Cerebus: "Something's wrong."
Astoria: "To be sure...the widest imaginable shifting of political forces in the shortest possible time with the maximum degree of impact on the greatest number of individuals could, with some justification, be summed up as 'Something's wrong.' Might one inquire as to how you arrived at so strikingly insightful an observation?"
Cerebus: "No one brought Cerebus his breakfast."
-- Cerebus: High Society by Dave Sim


Sorry 'bout the lack of updates, I've been out getting a life. :)


Yes, yes, yes:

  • All IT workers want is time off [CNN]
    ...many workers would rather get the time than the money. "We've seen people walk away from significant bonuses rather than deal with the continued stress of long hours."

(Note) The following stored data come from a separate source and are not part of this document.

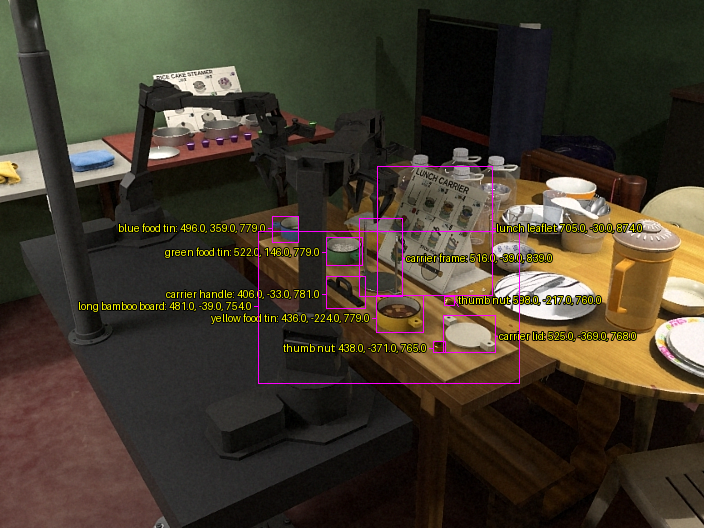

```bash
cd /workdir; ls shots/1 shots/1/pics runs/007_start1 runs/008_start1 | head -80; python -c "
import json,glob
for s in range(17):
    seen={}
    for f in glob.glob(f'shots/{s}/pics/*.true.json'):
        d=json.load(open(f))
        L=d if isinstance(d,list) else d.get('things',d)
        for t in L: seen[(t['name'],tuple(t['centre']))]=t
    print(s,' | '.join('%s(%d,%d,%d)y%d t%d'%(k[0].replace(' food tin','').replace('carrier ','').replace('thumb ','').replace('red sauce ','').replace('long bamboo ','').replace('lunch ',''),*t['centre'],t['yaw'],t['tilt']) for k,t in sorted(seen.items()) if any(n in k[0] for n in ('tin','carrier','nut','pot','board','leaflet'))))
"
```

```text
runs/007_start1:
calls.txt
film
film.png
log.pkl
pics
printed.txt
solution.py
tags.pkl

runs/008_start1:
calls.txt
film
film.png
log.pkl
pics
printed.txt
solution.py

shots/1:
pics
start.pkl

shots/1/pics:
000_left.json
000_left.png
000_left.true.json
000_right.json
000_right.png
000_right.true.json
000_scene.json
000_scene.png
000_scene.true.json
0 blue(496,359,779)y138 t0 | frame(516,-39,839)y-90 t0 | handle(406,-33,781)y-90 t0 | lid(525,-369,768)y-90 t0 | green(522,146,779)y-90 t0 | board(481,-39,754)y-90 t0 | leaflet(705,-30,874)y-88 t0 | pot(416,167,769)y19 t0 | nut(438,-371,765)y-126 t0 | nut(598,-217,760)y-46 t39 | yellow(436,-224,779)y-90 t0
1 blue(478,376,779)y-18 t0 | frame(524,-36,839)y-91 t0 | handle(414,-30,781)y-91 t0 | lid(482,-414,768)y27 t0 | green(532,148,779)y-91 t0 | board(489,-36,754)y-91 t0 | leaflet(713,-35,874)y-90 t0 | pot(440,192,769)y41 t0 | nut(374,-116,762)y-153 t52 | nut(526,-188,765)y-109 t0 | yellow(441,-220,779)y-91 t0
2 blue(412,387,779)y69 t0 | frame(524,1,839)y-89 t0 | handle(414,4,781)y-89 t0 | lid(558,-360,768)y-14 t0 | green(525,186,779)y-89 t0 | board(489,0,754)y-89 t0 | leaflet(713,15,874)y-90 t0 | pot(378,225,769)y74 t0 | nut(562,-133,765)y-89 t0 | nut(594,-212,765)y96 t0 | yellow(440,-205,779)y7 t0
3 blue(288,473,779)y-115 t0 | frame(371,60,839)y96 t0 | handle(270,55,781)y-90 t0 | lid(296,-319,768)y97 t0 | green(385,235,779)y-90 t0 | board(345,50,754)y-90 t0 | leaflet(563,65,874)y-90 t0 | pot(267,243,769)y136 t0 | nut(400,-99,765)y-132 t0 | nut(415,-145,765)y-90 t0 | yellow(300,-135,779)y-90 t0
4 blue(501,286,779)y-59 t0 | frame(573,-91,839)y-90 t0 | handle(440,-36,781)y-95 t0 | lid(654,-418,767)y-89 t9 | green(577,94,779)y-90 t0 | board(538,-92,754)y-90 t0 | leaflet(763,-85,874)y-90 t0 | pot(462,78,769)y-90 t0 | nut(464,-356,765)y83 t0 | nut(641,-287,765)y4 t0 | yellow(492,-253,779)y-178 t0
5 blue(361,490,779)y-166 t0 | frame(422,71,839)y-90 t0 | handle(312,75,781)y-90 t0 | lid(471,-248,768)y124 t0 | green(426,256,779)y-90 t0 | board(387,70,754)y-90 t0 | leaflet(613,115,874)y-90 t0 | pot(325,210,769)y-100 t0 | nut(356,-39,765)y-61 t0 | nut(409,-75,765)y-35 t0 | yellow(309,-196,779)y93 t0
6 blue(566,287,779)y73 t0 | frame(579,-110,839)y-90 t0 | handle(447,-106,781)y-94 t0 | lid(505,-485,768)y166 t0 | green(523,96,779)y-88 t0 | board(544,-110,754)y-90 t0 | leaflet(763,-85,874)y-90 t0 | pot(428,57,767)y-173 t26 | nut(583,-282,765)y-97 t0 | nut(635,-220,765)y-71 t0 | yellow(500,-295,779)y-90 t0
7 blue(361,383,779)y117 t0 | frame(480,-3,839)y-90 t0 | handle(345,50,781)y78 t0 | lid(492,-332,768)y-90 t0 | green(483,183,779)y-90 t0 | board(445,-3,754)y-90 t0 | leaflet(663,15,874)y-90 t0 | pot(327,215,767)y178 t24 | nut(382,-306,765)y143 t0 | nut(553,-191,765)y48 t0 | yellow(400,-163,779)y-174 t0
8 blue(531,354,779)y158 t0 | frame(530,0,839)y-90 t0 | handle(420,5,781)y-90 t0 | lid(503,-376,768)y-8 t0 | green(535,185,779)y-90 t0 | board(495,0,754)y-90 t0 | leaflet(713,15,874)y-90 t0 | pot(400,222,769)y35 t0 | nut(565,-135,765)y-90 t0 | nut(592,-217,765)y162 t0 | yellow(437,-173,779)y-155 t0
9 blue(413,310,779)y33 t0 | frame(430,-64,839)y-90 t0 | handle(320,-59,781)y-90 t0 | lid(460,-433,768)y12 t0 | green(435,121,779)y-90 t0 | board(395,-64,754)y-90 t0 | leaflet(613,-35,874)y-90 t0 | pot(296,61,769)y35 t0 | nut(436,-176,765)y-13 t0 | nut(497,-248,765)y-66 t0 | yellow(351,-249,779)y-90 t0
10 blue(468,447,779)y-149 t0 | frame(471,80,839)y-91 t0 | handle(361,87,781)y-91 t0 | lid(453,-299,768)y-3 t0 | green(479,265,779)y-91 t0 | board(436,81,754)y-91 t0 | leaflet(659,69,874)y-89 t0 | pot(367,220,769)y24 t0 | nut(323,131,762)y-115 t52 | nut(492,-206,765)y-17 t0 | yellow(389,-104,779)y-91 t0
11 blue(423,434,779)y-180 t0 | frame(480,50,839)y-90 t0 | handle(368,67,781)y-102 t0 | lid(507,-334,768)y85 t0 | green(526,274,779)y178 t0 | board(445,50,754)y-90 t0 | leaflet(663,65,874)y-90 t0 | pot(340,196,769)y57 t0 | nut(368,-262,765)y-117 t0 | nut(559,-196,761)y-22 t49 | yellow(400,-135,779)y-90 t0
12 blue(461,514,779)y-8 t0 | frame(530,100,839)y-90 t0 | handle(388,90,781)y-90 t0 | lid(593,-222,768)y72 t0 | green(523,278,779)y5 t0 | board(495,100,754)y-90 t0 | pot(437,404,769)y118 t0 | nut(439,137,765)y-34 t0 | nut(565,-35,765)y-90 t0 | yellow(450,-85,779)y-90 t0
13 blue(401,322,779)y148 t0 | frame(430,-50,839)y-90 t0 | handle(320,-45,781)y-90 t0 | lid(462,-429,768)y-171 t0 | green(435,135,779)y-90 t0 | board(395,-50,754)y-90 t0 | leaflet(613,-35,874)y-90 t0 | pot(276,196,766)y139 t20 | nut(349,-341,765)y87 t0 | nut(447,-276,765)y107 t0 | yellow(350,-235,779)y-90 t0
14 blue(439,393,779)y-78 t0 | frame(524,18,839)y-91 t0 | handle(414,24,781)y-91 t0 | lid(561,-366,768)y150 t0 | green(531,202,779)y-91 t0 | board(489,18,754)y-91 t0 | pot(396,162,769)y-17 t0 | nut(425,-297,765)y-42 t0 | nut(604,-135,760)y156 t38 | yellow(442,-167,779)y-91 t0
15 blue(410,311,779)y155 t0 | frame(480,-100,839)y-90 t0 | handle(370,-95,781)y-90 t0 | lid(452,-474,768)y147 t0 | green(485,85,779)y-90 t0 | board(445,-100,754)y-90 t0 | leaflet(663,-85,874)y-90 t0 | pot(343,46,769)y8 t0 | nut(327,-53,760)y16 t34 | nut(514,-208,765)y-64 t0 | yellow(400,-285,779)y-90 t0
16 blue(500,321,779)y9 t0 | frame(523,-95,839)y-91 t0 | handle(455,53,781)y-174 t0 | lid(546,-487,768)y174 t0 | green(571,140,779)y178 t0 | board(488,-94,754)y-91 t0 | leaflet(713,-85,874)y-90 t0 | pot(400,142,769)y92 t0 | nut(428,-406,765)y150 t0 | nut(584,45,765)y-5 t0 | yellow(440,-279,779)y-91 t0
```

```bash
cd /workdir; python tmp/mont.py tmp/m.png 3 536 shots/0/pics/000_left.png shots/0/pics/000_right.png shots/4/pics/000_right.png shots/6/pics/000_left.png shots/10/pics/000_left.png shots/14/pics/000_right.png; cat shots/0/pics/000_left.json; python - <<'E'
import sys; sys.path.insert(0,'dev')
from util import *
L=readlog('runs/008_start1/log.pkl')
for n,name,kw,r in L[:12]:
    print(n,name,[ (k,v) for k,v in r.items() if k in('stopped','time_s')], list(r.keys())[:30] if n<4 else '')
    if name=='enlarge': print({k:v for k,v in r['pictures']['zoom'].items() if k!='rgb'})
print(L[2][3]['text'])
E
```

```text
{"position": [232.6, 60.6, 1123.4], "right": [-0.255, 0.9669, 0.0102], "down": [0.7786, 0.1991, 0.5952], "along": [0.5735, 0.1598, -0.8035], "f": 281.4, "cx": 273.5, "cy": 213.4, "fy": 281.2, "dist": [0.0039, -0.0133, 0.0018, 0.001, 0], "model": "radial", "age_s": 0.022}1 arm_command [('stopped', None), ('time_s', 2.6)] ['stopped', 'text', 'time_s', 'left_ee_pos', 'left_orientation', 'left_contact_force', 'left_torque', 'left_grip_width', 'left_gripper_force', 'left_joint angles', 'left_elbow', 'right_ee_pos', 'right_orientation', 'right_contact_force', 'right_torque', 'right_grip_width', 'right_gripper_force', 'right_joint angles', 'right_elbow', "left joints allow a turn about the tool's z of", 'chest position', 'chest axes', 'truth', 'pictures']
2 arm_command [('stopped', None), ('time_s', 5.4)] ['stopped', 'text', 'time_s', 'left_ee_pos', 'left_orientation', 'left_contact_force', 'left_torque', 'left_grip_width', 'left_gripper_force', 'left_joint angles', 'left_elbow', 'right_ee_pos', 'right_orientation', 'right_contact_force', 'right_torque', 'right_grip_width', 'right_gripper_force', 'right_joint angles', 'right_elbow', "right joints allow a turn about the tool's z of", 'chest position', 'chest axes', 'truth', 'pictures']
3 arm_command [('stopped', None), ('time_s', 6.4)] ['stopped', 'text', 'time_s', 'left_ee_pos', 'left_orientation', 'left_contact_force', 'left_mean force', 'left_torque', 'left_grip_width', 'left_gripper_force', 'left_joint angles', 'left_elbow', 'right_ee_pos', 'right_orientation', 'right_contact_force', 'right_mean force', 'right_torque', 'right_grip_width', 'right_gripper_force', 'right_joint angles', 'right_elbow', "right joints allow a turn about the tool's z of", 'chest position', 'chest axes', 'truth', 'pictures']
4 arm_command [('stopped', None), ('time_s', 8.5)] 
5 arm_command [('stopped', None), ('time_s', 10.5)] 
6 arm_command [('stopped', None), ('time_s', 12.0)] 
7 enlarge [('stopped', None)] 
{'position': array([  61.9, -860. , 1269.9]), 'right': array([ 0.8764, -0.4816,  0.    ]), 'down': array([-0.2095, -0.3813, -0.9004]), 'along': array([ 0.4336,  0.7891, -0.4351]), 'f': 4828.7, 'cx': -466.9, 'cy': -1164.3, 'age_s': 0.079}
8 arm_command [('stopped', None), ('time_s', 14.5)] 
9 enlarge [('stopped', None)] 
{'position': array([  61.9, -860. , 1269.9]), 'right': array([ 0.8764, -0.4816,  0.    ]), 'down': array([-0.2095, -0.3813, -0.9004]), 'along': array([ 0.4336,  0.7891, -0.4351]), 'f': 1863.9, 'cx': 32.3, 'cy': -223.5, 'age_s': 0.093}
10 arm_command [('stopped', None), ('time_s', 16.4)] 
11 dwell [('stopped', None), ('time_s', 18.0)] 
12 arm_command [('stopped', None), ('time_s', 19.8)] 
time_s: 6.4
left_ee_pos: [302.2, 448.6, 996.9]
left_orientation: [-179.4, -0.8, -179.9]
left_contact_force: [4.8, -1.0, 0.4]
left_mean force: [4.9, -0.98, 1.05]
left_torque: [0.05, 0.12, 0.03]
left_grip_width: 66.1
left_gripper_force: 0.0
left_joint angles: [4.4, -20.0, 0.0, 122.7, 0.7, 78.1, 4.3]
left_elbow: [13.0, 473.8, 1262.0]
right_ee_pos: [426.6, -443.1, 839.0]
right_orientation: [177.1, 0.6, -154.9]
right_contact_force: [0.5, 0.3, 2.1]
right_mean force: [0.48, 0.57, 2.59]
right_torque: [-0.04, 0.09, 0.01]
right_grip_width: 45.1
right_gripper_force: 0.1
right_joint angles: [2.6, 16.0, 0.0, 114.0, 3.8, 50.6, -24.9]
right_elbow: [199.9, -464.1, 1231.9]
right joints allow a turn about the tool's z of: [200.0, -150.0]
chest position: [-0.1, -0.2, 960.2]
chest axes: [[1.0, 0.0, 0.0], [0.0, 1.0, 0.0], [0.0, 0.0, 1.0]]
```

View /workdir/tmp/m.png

    But no one is going to balance work and life for you. "You have to determine what is important -- whether it's your boss or some customer that says, 'How dare you not spend 20 hours of extra time on my problem?'"

Even the Gartner Group is starting to be openly skeptical about whether Microsoft can deliver anything close to what it's promising:

  • Many users won't need Windows 2000 [CNN]
    Gartner will not recommend Windows 2000 to its clients until at least the release of the first service pack. ...[probably] sometime in 2001.

    Gartner will not recommend WinCE to its clients either, because of its incompatibility with other Microsoft applications

This has to be one of the strangest shows I've ever seen:

It took me a bit to twig that it was a parody of crap daytime shows, because it looked so much like an actual crap daytime show. For a parody it didn't improve much on watching the real thing. Why spend that much energy (not to mention money) devotedly imitating horrible, horrible TV? Yuck.


Very silly:

  • Security Alert: Bug found in GNU acronym [Gnudist, seen on Slashdot]
    "The stack problems that are endemic in the computer industry today are a direct result of the widespread adoption of English as the language of choice," said one Dothead. "English is a fine tool for low-level descriptions and expository writing, but it offers too many inconsistencies and is far too unstable to use in production environments. It's time to move to languages like Esperanto that feature built-in stack protection."